Но для людей, не принадлежавших к новой интеллигенции, это состязание не было принципиальным. «Блюдитеся, правовернии, злых делателей: своеобразные волки Симеон и Епифаний. Знаю я Епифана римлянина до мору, егда он приехал из Рима <...> А Семенка чернец оттоле же выехал, от римского папежа, в одну весну со мною, как я из Сибири выехал».[8] Ошибется тот, кто решит, будто протопоп Аввакум не знал, что Епифаний прибыл из Киева, а Симеон из Полоцка. Для Аввакума оба они — «папежники», хотя в Риме не бывали. Нельзя отказать такому взгляду в резонности, так как «грекофильство» XVII в. — это лишь умеренная вариация западничества.

Должно быть, и Петру разница между двумя группировками не казалась существенной (порука тому — его церковная реформа и его протестантская ориентация).

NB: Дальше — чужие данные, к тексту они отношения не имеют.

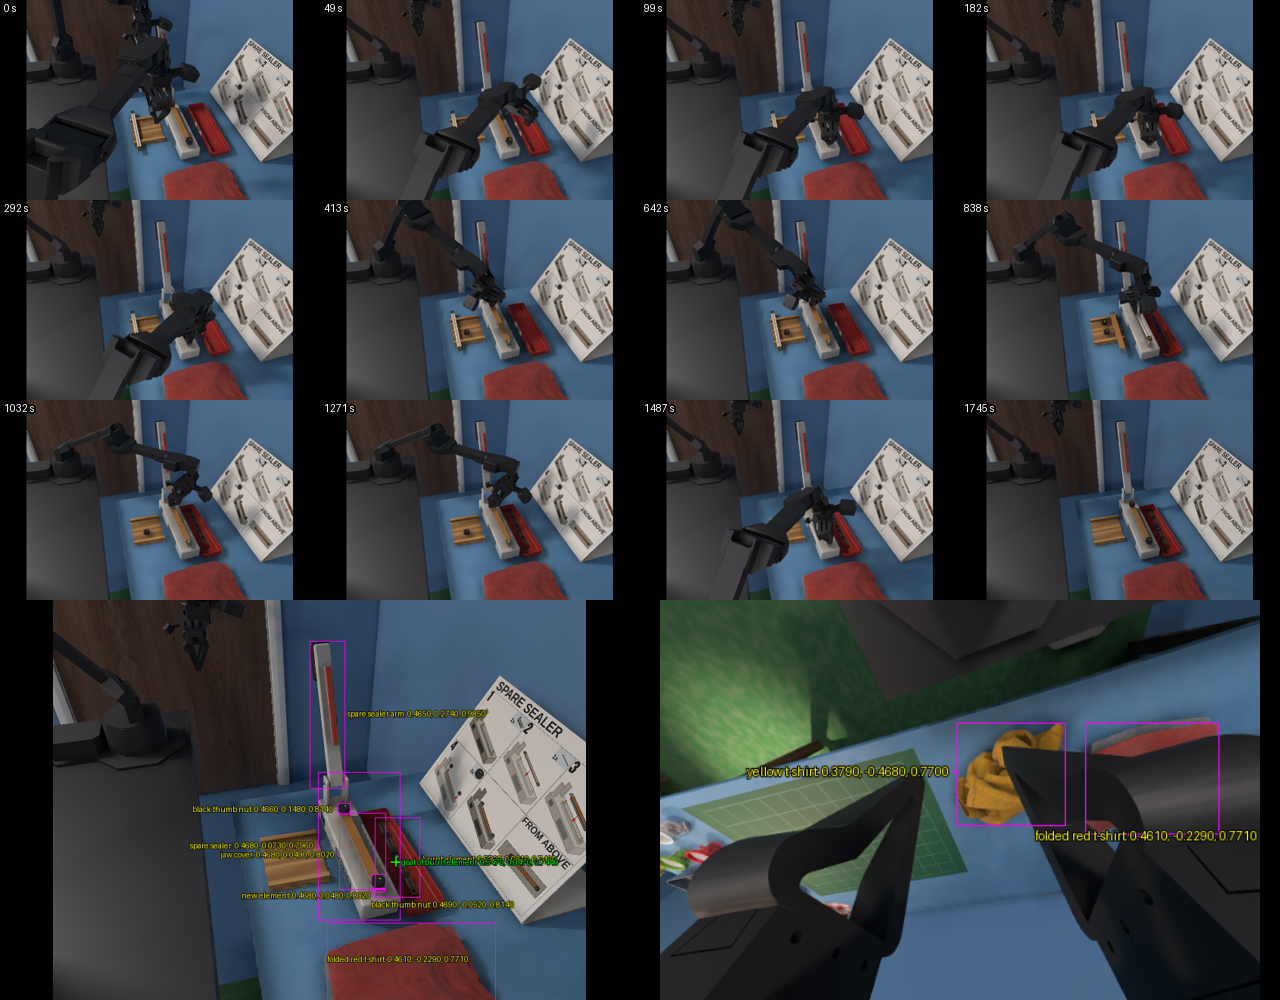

Какое впечатление, например, могла произвести на него схватка между Евфимием Чудовским и Сильвестром Медведевым по поводу пресуществления святых даров, схватка прямо-таки смертельная (она стоила последнему головы), в которую были втянуты разные люди, от патриарха Иоакима до гетмана Мазепы, и которую прекратило лишь свержение царевны Софьи? Петр, бесспорно, был на стороне Евфимия, но лишь из-за близости Сильвестра к ненавистной сестре. Что до «правоты» спорящих, о ней для человека здравого смысла не могло быть и речи. Рассуждать о том, в какой именно момент на литургии совершается преложеиие хлеба и вина в тело и кровь Христовы, значило, рассуждать о букве, традиции, логике текста — о чем угодно, только не о реальном духовном бытии. Современники из тогдашней элиты уподобляли спор о времени евхаристии «сикилийскому огню». Это уподобление лучше всего говорит о том, что мысли и слова элиты были бесконечно далеки от горького опыта расколотой Руси, озаренной не призрачными, а реальными кострами.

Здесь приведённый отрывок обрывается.